Alors que les dirigeants des pays des Balkans occidentaux se réunissaient avec leurs homologues européens lors du sommet du « Processus de Berlin » à Tirana, le 18 octobre dernier, le président serbe Aleksandar Vučić a préféré se rendre à Pékin pour le 3ᵉ sommet des « Routes de la Soie ». Le message est fort, pour l’Union européenne, qui cherche à réduire le risque de dépendance économique à l’égard de la Chine.
Pour la Serbie, ce choix stratégique est révélateur de sa position ambiguë, entre l’Union européenne, la Russie et la Chine. Candidate officielle à l’adhésion à l’UE depuis 2012, la Serbie reste proche de la Russie tout en devenant un point d’ancrage crucial pour la stratégie chinoise des Nouvelles Routes de la Soie en Europe.
L’attrait des investissements chinois : politique moins contraignante et enjeux géopolitiques
Cette décision de Vučić s’explique par plusieurs motifs. La Serbie mise sur les investissements chinois, économiquement avantageux. Politiquement, la Chine est moins exigeante que l’UE concernant les questions sensibles, telles que la reconnaissance du Kosovo et la démocratie, ce qui arrange le régime de Vučić. Géopolitiquement, cela reflète un jeu d’équilibriste similaire à la Hongrie de Viktor Orbán, lui aussi présent au sommet à Pékin. On peut également signaler le sentiment « anti-occident » persistant en Serbie depuis les guerres d’ex-Yougoslavie, et le relatif déclin de l’attrait pour le projet européen chez la population serbe.

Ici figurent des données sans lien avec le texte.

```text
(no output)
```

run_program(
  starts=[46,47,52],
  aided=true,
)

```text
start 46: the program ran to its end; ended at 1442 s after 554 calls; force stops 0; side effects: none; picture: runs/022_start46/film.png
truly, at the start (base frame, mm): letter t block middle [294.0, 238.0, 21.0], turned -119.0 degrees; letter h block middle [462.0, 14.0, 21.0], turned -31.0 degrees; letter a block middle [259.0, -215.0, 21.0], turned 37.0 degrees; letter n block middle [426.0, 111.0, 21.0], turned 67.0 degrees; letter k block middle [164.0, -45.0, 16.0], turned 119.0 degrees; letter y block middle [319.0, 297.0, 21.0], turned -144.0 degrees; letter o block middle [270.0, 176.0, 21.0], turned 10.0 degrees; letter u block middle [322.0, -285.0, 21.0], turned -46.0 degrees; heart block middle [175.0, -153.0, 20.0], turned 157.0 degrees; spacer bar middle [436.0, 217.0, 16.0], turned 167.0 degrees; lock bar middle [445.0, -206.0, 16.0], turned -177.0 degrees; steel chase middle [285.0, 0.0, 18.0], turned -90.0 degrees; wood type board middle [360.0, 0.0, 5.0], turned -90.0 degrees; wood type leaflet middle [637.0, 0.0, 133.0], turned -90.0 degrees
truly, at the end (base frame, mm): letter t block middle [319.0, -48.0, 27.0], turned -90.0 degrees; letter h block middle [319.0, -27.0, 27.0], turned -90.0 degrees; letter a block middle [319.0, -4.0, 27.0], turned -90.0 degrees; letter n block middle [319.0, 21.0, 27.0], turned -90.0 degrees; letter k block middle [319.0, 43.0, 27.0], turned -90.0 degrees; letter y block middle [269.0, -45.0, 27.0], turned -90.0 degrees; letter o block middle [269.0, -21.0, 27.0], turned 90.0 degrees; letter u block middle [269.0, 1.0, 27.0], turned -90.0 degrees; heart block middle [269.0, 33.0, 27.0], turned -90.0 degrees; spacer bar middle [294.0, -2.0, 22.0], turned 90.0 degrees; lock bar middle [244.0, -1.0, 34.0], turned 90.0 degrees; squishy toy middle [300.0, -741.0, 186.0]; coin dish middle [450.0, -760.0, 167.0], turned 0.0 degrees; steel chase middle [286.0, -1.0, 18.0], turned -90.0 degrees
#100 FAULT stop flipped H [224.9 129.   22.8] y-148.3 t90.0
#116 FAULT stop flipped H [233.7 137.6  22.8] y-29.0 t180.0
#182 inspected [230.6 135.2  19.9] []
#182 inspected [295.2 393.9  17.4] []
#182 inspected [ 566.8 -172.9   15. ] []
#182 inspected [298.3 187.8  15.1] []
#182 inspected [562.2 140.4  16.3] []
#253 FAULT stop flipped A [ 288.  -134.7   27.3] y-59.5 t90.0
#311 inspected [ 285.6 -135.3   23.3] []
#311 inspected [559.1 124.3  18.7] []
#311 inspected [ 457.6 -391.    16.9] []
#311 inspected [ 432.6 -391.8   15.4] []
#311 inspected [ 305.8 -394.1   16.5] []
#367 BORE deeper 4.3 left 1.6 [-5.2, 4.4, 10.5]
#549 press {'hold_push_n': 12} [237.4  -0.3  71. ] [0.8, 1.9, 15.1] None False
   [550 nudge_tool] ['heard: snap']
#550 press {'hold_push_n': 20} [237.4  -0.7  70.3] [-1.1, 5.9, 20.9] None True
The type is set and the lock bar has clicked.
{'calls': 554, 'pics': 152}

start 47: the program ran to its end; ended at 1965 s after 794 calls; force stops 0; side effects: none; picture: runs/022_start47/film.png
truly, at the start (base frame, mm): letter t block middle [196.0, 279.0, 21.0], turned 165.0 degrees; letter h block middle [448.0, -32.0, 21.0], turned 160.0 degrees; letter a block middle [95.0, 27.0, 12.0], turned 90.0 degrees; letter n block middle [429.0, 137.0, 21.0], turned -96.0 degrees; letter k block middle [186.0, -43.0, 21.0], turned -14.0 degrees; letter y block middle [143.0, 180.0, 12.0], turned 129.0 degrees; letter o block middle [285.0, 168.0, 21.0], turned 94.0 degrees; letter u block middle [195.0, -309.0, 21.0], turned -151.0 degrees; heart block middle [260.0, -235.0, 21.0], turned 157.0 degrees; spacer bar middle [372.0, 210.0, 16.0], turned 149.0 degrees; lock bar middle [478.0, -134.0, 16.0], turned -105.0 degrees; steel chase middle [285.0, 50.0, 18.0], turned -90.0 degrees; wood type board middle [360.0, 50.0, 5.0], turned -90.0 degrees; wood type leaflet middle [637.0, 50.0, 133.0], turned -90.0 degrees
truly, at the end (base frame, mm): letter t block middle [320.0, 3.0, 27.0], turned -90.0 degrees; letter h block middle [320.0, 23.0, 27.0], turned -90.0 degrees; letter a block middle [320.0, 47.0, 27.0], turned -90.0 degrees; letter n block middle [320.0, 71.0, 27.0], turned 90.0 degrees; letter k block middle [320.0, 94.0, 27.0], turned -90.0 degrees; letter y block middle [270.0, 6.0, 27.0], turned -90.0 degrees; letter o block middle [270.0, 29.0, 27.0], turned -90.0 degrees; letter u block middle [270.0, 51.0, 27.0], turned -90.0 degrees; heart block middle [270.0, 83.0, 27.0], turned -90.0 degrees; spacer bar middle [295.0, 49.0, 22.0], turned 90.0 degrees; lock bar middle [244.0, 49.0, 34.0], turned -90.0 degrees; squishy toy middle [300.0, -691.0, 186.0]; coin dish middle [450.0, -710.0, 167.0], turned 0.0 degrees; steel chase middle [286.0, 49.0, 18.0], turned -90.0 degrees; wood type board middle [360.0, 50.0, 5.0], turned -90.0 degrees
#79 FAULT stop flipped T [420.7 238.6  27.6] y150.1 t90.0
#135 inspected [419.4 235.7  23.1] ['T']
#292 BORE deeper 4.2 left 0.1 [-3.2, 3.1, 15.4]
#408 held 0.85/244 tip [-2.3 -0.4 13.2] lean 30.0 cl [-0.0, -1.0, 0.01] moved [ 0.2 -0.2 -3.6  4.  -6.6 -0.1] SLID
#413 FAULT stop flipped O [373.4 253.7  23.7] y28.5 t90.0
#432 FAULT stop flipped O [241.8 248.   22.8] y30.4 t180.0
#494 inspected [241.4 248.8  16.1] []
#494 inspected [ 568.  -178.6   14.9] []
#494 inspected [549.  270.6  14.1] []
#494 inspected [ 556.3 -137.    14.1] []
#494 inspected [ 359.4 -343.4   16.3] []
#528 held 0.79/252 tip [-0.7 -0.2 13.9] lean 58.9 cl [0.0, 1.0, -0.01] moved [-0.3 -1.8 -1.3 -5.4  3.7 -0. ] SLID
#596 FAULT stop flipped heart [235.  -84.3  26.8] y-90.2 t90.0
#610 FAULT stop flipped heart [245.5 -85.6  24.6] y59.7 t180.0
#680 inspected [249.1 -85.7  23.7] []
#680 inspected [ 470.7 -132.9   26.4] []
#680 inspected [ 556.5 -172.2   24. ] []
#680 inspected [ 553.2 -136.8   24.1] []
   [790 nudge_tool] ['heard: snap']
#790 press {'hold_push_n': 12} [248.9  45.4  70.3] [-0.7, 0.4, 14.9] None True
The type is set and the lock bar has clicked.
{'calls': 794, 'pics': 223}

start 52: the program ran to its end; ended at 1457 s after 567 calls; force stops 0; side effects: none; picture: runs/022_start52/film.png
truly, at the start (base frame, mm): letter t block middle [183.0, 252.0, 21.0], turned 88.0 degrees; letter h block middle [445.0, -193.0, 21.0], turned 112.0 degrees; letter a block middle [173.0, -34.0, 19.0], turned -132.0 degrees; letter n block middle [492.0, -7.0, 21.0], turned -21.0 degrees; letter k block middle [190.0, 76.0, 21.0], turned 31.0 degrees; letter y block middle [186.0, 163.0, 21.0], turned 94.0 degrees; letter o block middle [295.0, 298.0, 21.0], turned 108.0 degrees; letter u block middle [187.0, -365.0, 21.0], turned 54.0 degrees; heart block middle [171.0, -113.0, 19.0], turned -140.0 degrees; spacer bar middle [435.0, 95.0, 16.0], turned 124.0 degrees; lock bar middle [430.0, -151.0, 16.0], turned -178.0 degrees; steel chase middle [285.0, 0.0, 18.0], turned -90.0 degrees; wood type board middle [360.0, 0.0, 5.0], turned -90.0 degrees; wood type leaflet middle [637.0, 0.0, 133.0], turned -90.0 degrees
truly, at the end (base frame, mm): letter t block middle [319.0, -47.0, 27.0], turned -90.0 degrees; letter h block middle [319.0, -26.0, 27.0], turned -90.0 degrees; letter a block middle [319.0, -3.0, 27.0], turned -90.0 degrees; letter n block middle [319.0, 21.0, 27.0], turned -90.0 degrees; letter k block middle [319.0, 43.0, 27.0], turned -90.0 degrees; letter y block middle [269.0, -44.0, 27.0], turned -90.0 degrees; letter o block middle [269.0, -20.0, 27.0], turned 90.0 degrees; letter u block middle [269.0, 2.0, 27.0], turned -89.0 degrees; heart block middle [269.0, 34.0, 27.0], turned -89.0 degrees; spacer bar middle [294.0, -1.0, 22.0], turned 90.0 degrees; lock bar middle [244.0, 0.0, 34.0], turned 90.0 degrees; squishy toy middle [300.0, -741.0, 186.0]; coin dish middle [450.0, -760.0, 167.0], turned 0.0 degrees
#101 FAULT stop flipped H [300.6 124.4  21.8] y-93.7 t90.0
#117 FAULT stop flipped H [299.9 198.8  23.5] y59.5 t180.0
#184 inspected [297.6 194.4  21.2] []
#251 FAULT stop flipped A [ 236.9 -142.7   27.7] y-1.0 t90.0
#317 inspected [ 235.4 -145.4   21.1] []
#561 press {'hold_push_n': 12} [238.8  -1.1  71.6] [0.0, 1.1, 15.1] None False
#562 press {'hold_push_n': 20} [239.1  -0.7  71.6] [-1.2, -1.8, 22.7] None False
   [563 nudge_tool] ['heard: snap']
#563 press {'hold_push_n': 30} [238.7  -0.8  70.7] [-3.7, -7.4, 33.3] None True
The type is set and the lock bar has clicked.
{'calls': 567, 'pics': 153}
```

Les conséquences du partenariat sino-serbe : renforcement économique chinois et défis pour l’UE dans les Balkans
Les conséquences de ce choix sont déjà perceptibles : la Serbie renforce son partenariat économique avec la Chine, accentuant l’influence chinoise dans les Balkans, en particulier dans l’espace serbe, notamment via des projets d’infrastructures. Pour rappel, la Chine aurait investi 32 milliards d’euros dans la région entre 2009 et 2021. Dans cette continuité, Vučić a signé des accords de libre-échange lors de sa visite en Chine du 18 octobre. Ils incluent notamment un contrat pour l’achat de trains à grande vitesse chinoise pour la ligne Belgrade-Budapest, elle-même réalisée par l’acteur chinois. Il s’agit d’un signal important envoyé par la Serbie. D’autant plus que cela a lieu au même moment où l’UE adopte une posture plus conciliante, notamment vis-à-vis de la question du Kosovo.
En conclusion, cette situation souligne l’impératif pour l’UE de mettre en place une stratégie proactive pour retenir la Serbie dans sa sphère d’influence. Dans cette perspective, les déclarations et l’argent distribué sans objectifs tactiques ne seront pas suffisants. Il serait par exemple intéressant de limiter l’utilisation de ces aides à des appels d’offres, composés uniquement d’entreprises européennes. Tout cela devrait également pousser l’UE à se demander comment, et pourquoi son image se dégrade depuis des années dans certains pays des Balkans, en particulier en Serbie.